Trump vilipende l'accord sur les îles Chagos tout en ignorant les Chagossiens

Human Rights Watch

Click to expand Image Le navire britannique MV Nordvaer photographié non loin de Diego Garcia, principale l’île de l’archipel des Chagos situé dans l’océan Indien, en avril 1969. © 1969 Kirby Crawford

(Londres) – Le 20 janvier, le président américain Donald Trump a condamné un accord qu'il avait précédemment approuvé, et en vertu duquel le Royaume-Uni compte rétrocéder la souveraineté sur les îles Chagos à la république de Maurice. Le Royaume-Uni contrôle actuellement cet archipel de l'océan Indien ; il y a un demi-siècle, les gouvernements britannique et américain avaient contraint tous les habitants à quitter leurs foyers, afin que les États-Unis puissent construire une base militaire sur l'île de Diego Garcia. Les Chagossiens n'ont jamais été autorisés à revenir.

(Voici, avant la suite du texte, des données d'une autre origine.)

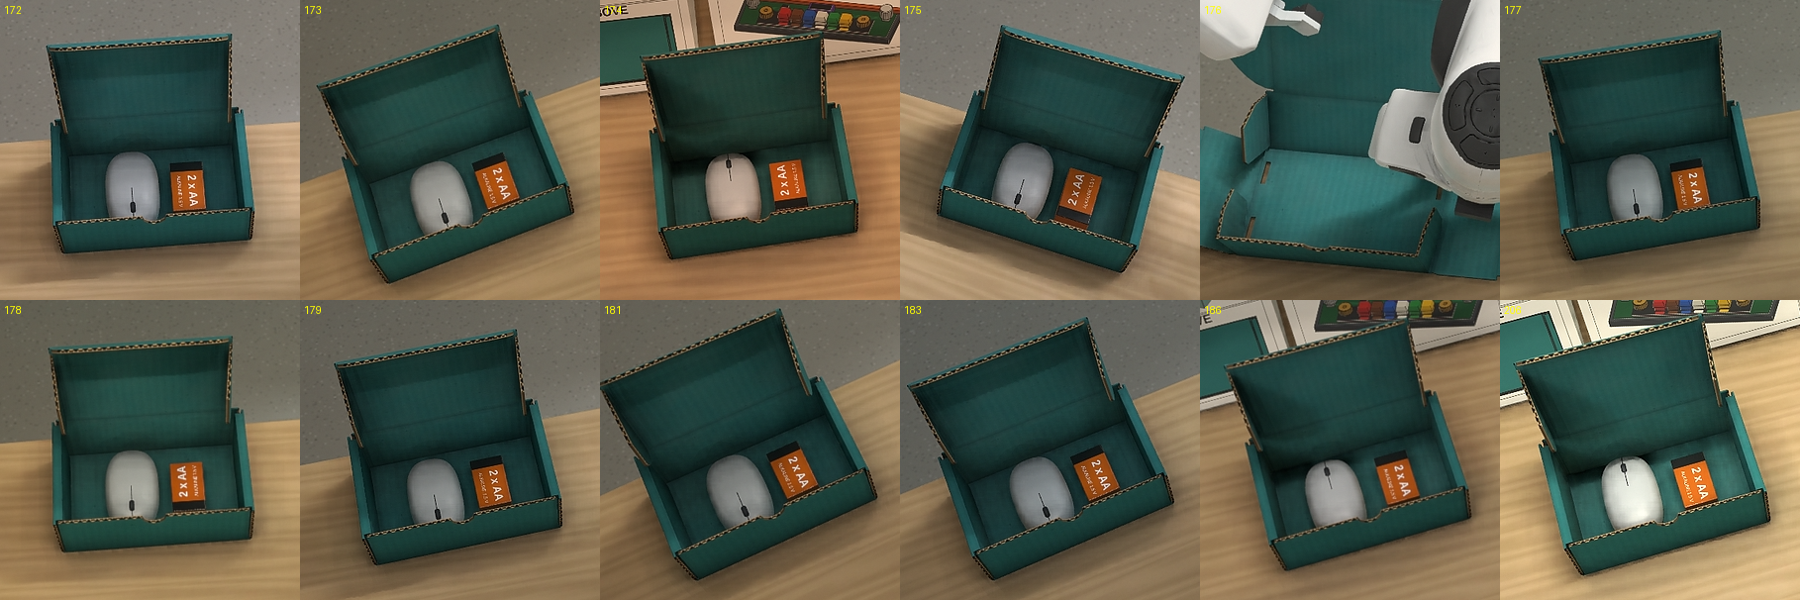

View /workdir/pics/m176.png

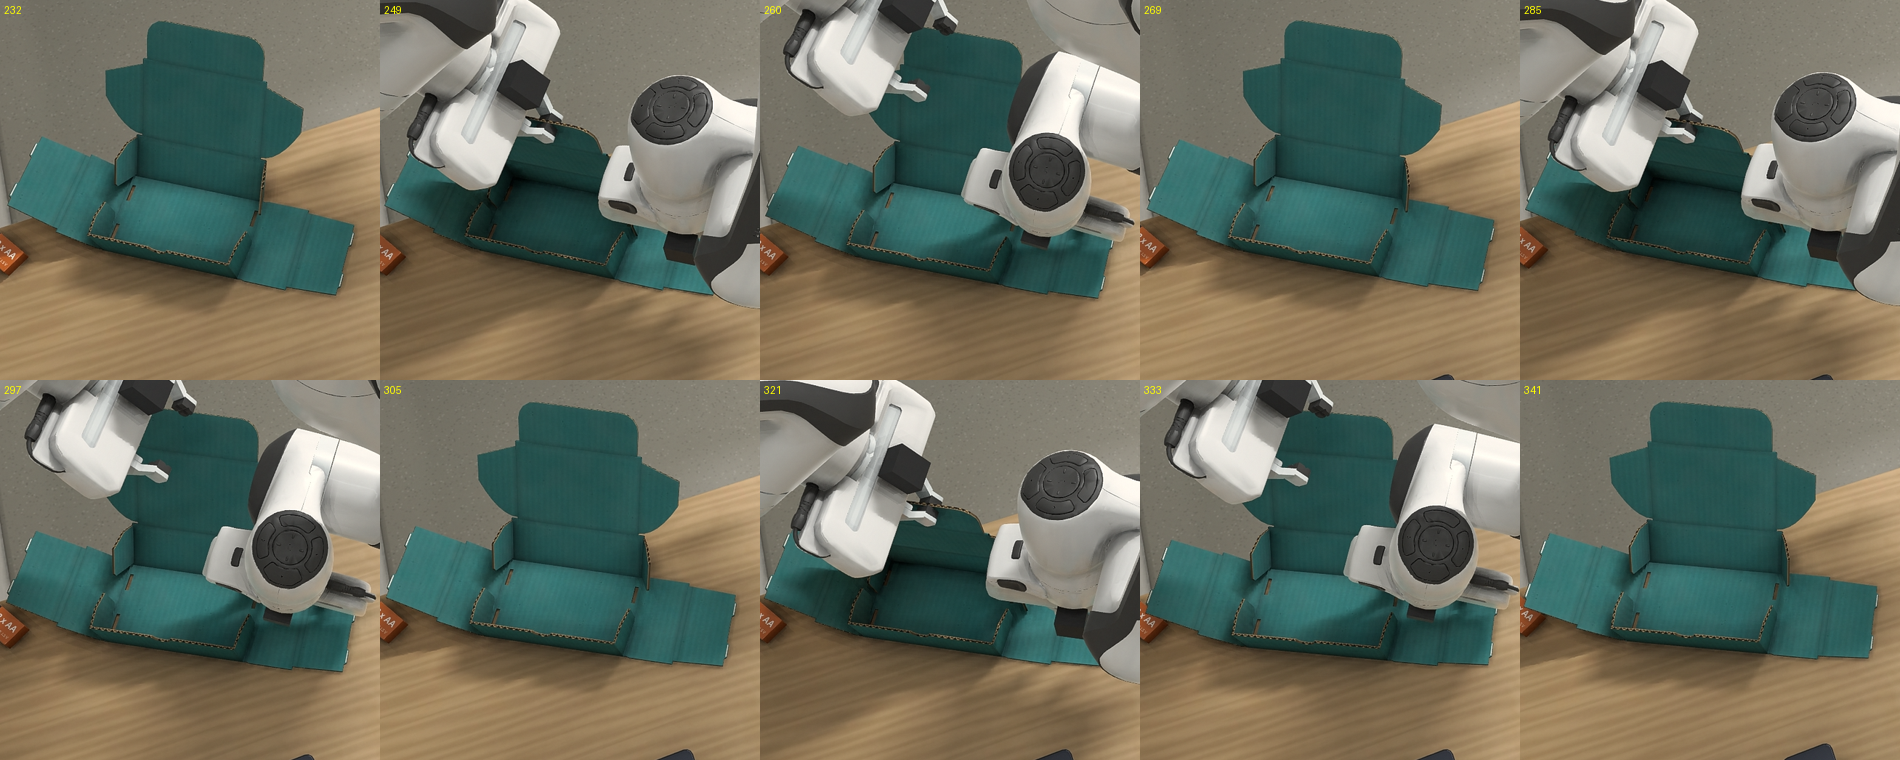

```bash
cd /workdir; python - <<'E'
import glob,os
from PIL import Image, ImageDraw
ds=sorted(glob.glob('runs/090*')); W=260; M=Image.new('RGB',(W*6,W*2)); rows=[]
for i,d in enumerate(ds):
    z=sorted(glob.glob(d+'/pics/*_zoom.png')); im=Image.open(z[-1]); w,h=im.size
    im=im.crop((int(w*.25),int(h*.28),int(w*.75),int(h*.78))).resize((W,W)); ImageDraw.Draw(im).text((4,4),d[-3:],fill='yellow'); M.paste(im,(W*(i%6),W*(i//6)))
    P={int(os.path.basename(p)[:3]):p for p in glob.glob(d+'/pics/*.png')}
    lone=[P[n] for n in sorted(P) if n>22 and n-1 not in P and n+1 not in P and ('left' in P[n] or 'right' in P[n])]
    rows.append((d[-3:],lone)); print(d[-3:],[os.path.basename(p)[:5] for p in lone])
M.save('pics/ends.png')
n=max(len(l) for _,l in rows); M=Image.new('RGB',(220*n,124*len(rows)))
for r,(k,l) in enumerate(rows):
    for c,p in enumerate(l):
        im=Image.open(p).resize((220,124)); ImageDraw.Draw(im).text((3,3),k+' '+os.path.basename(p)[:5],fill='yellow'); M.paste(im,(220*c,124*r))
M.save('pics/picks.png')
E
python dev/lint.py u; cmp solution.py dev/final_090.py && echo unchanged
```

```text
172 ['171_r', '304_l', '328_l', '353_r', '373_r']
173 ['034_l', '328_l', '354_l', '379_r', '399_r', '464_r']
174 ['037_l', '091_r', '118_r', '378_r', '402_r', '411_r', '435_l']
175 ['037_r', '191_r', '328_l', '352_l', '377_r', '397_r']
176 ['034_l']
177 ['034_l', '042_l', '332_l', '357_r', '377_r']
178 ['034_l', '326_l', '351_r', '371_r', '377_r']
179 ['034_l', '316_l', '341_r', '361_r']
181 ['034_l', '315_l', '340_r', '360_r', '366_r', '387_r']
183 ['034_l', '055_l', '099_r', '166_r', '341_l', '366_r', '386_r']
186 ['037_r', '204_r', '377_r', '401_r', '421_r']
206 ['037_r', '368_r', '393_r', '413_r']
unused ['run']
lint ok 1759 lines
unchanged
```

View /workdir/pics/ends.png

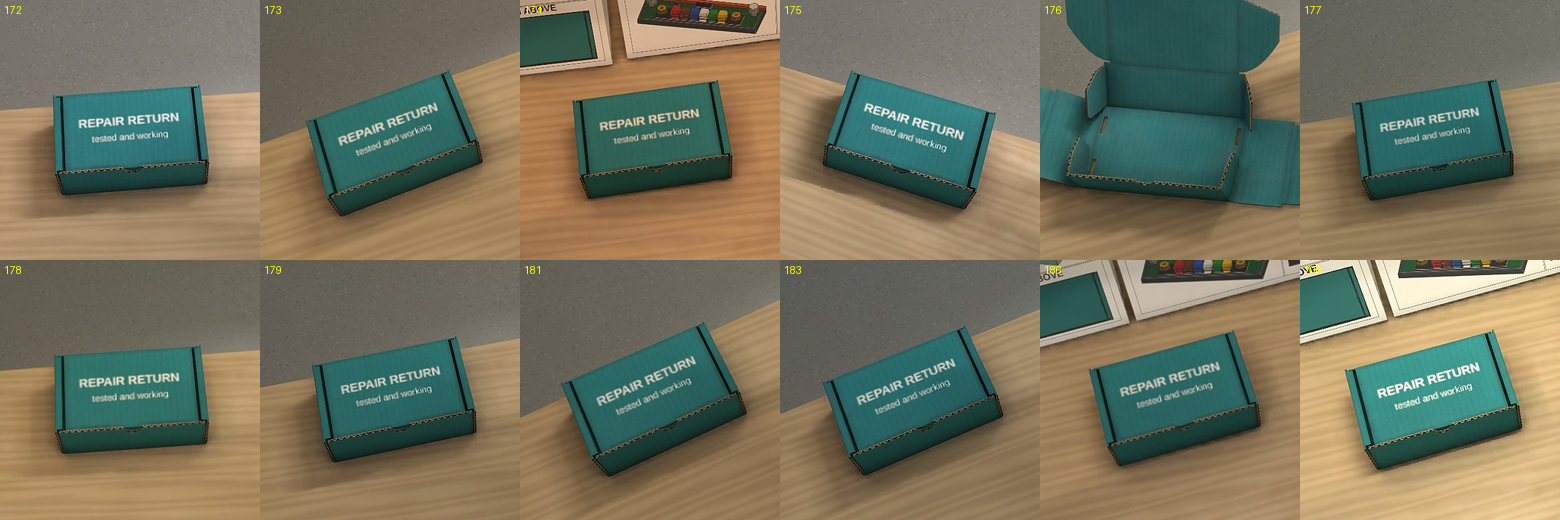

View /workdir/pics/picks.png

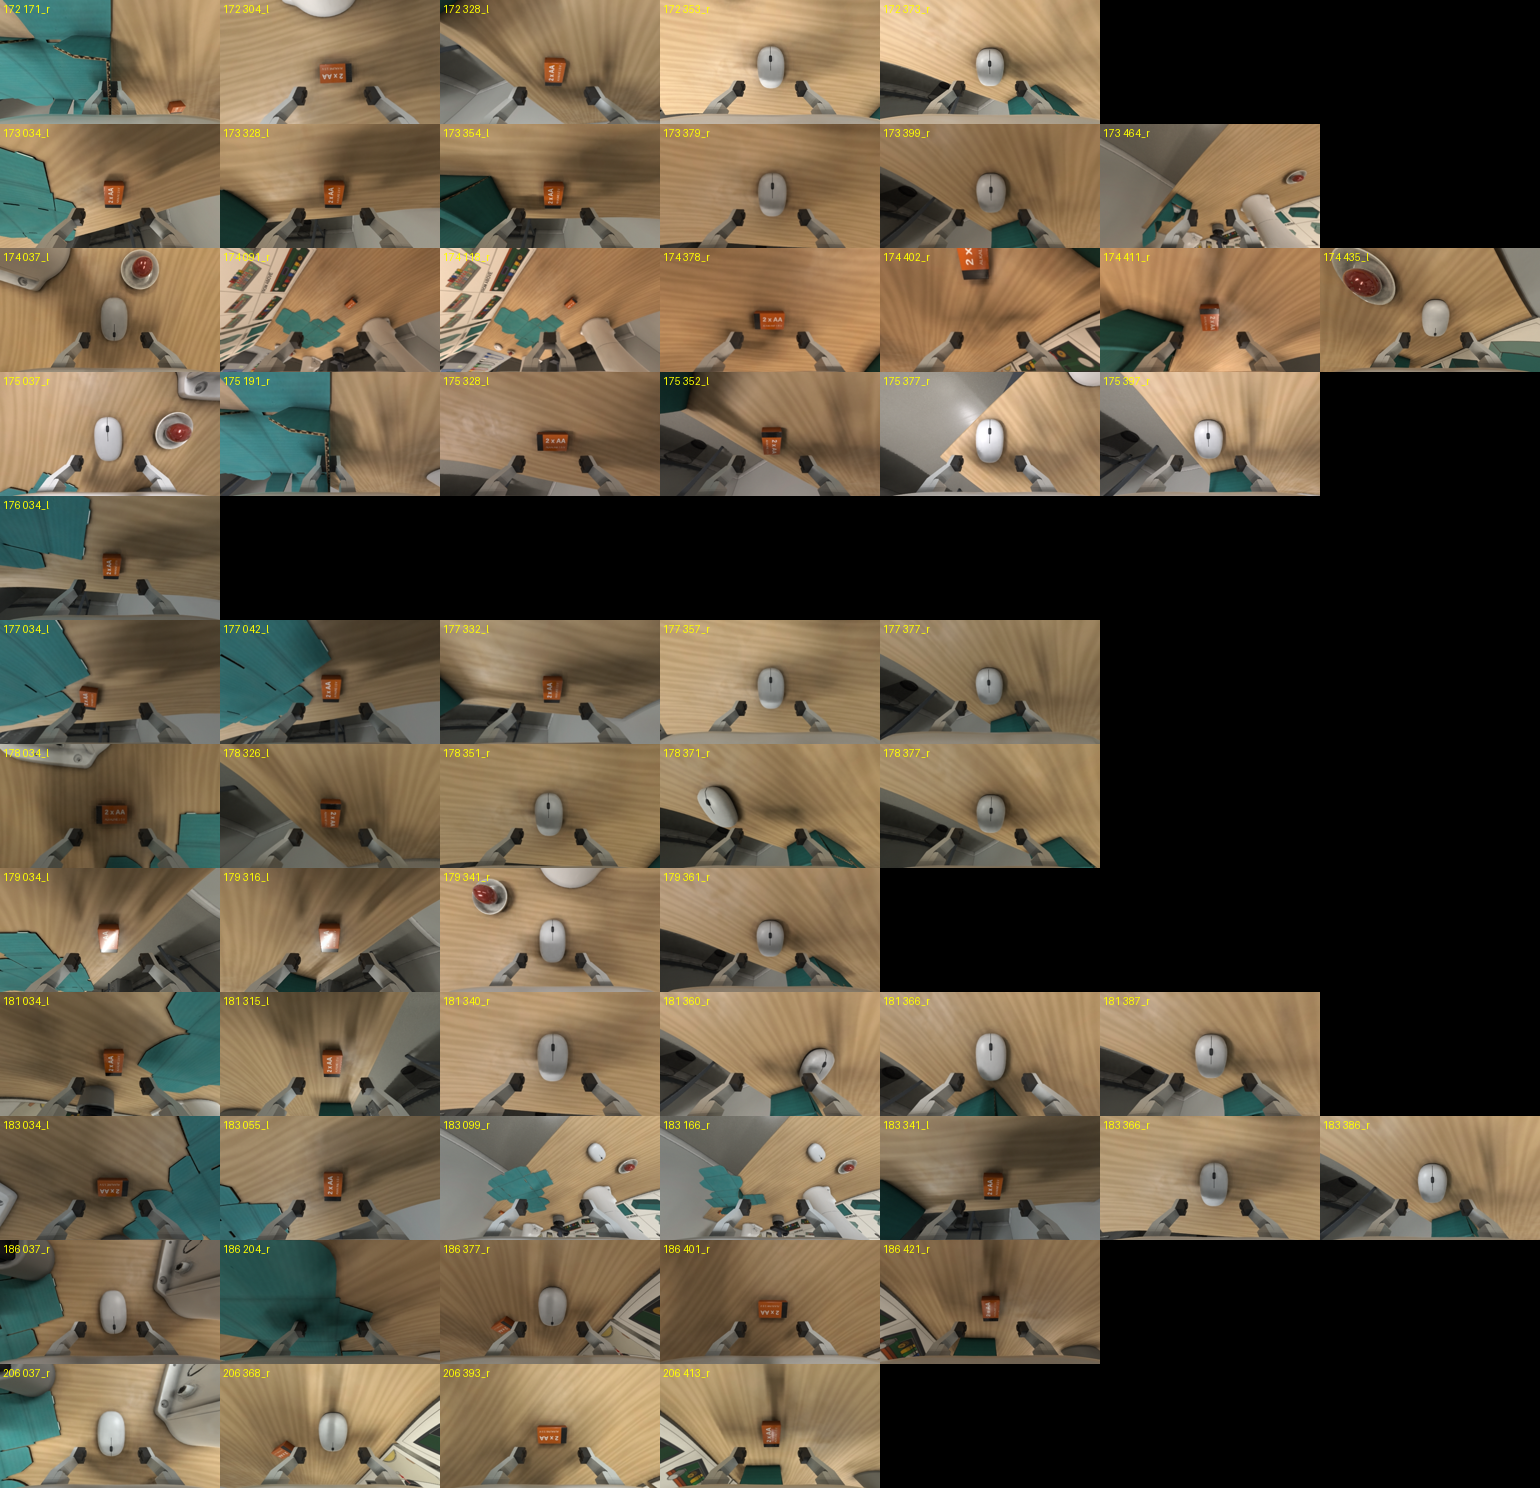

Le président Trump a déclaré sur Truth Social que la cession des îles Chagos à la république de Maurice était « un acte d'une grande stupidité » qui s’ajoute à une « longue liste de raisons de sécurité nationale pour lesquelles le Groenland doit être acquis » par les États-Unis.

Clive Baldwin, conseiller juridique senior à Human Rights Watch, a fait à ce sujet la déclaration suivante :

« Toute décision concernant les îles Chagos devrait être centrée sur les Chagossiens, qui ont été déplacés de force par le Royaume-Uni et par les États-Unis, sans droit de retour à ce jour. Les droits des Chagossiens – notamment leur droit de retourner vivre sur leurs îles natales, et d'obtenir des réparations pour les crimes commis à leur encontre – devraient être au cœur de toute discussion. »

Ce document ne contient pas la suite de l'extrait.